Global Imbalances and U.S. Overinvestment Pose Distinct Financial Risks, Macklem Warns
Bank of Canada Governor Tiff Macklem is warning that global economic imbalances may be leading to overinvestment in the United States and creating world-wide financial stability risks.
In a speech in Paris on Tuesday, Mr. Macklem said that capital flows between the world’s largest powers are being skewed by various economic forces, including China’s overreliance on exports, America’s dependence on foreign capital and Europe’s weak levels of investment.
Taken together, this has produced a situation where the United States runs chronic trade deficits while sucking in massive amounts of money from the rest of the world – fuelling both political backlash and a potential financial bubble in America.
“Cross-border finance is a good thing,” Mr. Macklem said in his address to the Chambre de commerce France-Canada. “But when flows become excessive, they can widen trade gaps, fuel protectionism and distort asset prices. Capital gets misallocated. Pressures cumulate and financial stability risks increase.”
These concerns aren’t new. However, they have taken on additional resonance given the massive run-up in U.S. equity markets on enthusiasm about artificial intelligence, as well as U.S. President Donald Trump’s attempts to reshape the global economic order using protectionist trade policy.
Mr. Macklem said there’s an additional concern. Changes in global finance, including increased involvement by non-bank entities such as hedge funds and private equity companies, mean there is less oversight of critical markets.
“As imbalances have been building, the way capital moves across borders has also been changing. The financial system is not just bigger. It’s faster, more complex and increasingly dominated by new players that are less regulated, less transparent and less tested under stress,” Mr. Macklem said.

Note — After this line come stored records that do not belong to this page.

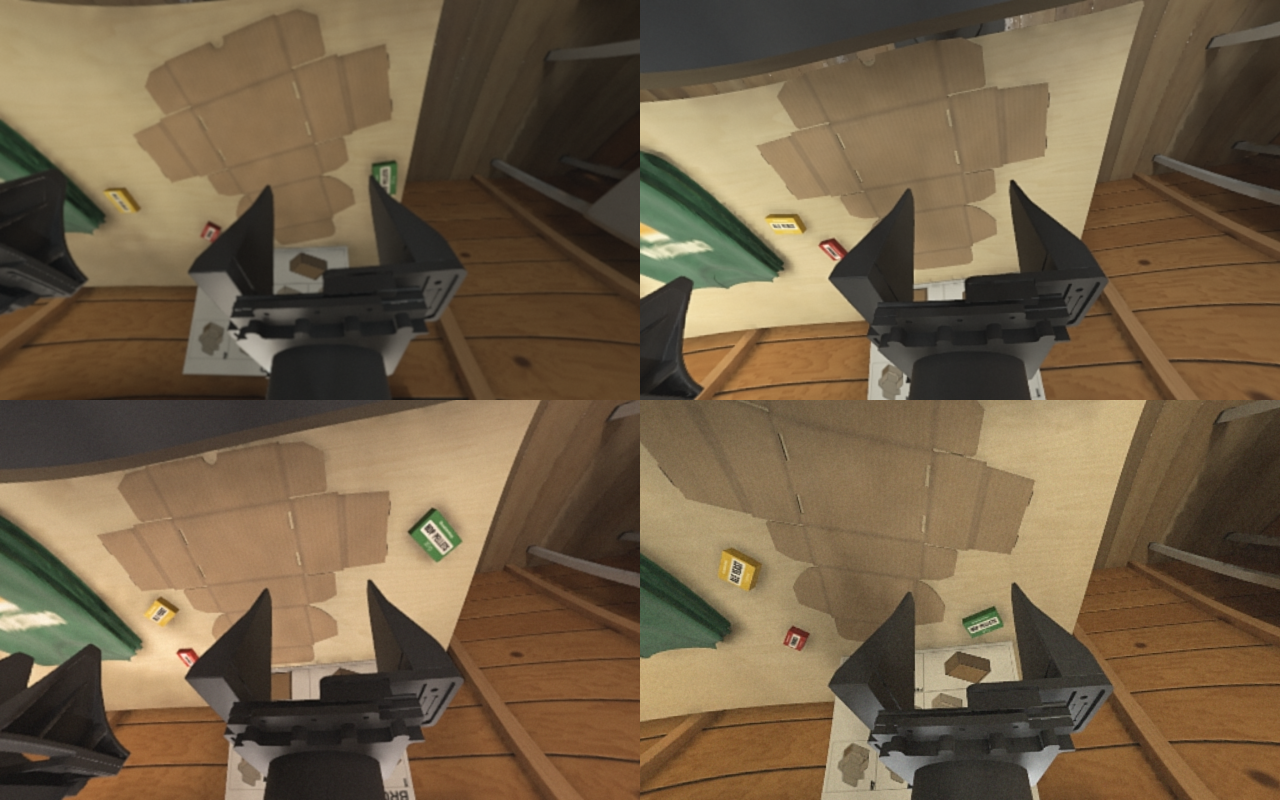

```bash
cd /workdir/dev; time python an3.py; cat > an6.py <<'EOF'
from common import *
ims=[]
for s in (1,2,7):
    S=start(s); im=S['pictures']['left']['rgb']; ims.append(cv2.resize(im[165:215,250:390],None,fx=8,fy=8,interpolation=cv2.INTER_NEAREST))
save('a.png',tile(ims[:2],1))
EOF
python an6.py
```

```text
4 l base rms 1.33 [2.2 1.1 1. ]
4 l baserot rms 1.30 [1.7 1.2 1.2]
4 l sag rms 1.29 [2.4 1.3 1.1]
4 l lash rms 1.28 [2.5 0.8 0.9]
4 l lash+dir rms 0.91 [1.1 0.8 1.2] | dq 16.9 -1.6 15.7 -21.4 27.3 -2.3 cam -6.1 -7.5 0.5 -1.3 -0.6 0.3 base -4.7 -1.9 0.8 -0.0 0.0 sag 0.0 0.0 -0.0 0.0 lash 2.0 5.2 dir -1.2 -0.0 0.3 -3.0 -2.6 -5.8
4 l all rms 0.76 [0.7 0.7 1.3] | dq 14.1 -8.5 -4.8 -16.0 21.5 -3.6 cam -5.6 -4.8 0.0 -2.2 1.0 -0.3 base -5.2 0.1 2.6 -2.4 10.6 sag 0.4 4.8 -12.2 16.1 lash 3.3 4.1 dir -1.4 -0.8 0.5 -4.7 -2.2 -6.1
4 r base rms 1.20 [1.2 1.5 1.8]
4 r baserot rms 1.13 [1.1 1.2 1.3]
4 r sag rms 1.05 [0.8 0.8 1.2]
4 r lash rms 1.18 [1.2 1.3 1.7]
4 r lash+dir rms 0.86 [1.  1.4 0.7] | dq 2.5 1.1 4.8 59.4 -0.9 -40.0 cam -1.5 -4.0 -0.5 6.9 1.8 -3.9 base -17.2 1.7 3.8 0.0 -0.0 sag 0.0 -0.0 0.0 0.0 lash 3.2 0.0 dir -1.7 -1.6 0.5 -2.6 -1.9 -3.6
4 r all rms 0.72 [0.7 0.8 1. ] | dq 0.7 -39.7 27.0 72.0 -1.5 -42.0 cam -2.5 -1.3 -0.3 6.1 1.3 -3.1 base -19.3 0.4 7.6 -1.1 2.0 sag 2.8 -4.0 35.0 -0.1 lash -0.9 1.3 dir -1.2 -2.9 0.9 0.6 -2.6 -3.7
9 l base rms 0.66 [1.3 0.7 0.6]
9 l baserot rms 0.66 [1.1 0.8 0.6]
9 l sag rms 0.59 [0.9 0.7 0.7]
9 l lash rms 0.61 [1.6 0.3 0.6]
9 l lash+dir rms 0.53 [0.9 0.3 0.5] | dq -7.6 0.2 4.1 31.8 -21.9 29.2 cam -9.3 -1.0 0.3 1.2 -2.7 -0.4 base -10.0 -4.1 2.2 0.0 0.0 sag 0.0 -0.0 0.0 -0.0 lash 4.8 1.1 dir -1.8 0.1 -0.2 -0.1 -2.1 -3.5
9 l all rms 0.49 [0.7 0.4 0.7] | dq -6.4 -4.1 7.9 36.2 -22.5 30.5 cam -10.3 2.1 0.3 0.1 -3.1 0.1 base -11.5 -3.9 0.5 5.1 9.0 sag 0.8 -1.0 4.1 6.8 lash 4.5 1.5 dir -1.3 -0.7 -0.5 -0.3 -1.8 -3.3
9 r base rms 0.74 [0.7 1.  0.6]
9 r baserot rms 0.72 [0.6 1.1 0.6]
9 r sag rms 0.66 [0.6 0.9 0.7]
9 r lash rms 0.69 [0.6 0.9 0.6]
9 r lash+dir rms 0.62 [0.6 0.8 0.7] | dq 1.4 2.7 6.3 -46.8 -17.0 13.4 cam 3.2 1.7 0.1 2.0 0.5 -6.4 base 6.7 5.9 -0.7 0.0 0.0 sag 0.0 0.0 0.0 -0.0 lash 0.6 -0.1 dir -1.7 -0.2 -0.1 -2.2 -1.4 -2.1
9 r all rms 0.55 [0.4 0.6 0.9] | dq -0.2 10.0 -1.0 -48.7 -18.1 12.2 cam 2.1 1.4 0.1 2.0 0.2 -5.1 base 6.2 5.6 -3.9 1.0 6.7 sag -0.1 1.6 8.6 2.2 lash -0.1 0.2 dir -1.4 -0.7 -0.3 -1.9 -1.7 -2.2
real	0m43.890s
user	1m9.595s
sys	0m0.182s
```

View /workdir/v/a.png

“That leaves us with two clear risks,” he added. “First, large capital inflows into the United States could once again be misallocated – stretching valuations in equities and credit, and setting the stage for a painful correction. Second, those flows could reverse suddenly. Either outcome could send stress far beyond U.S. borders.”
The big question, he said, is whether governments, regulators and the private sector can address some of these issues before they “unwind in ways we cannot control.”
History suggests the U.S.’s current approach will be costly and unsuccessful, Mr. Macklem said. “Trying to shift the costs of domestic imbalances to foreigners using tariffs and currency devaluations doesn’t work. The mutual harm of trade wars lowers growth and living standards for everyone.”
Instead, you need to tackle the macroeconomic problems that underpin the imbalances.
There are some encouraging signs this is happening, Mr. Macklem said.
China’s latest five-year plan emphasizes domestic consumption, which could make Chinese consumers a bigger engine of growth to take some pressure off exports. In Europe, there is an increased focus on continental integration, and investment in infrastructure and defence. In the United States, there are aspirations to have a lower fiscal deficit.
“Of course, real progress requires moving from aspiration to action to adjustment. And adjustment will take time,” Mr. Macklem said.
Other countries can help by creating more investable assets, so global savings can flow into markets other than the United States. “In Canada, this includes eliminating interprovincial trade barriers and reducing regulatory uncertainty,” Mr. Macklem said.
While the speech was high-level and internationally focused, the Governor addressed the latest Canadian inflation numbers in a press conference after the speech.
On Monday, Statistics Canada reported that annual headline inflation hit 3.2 per cent in May, largely as the result of rising oil prices. Measures of core inflation remained around the central bank’s 2-per-cent target.
“Overall, we are not seeing, so far anyways, much spreading of higher oil prices to prices of other goods and services,” Mr. Macklem said, adding that “so far there’s no evidence of generalized inflation.”
He said the tentative peace agreement between the United States and Iran, and the reopening of the Strait of Hormuz to oil tankers, “certainly takes some upside risks away on inflation.”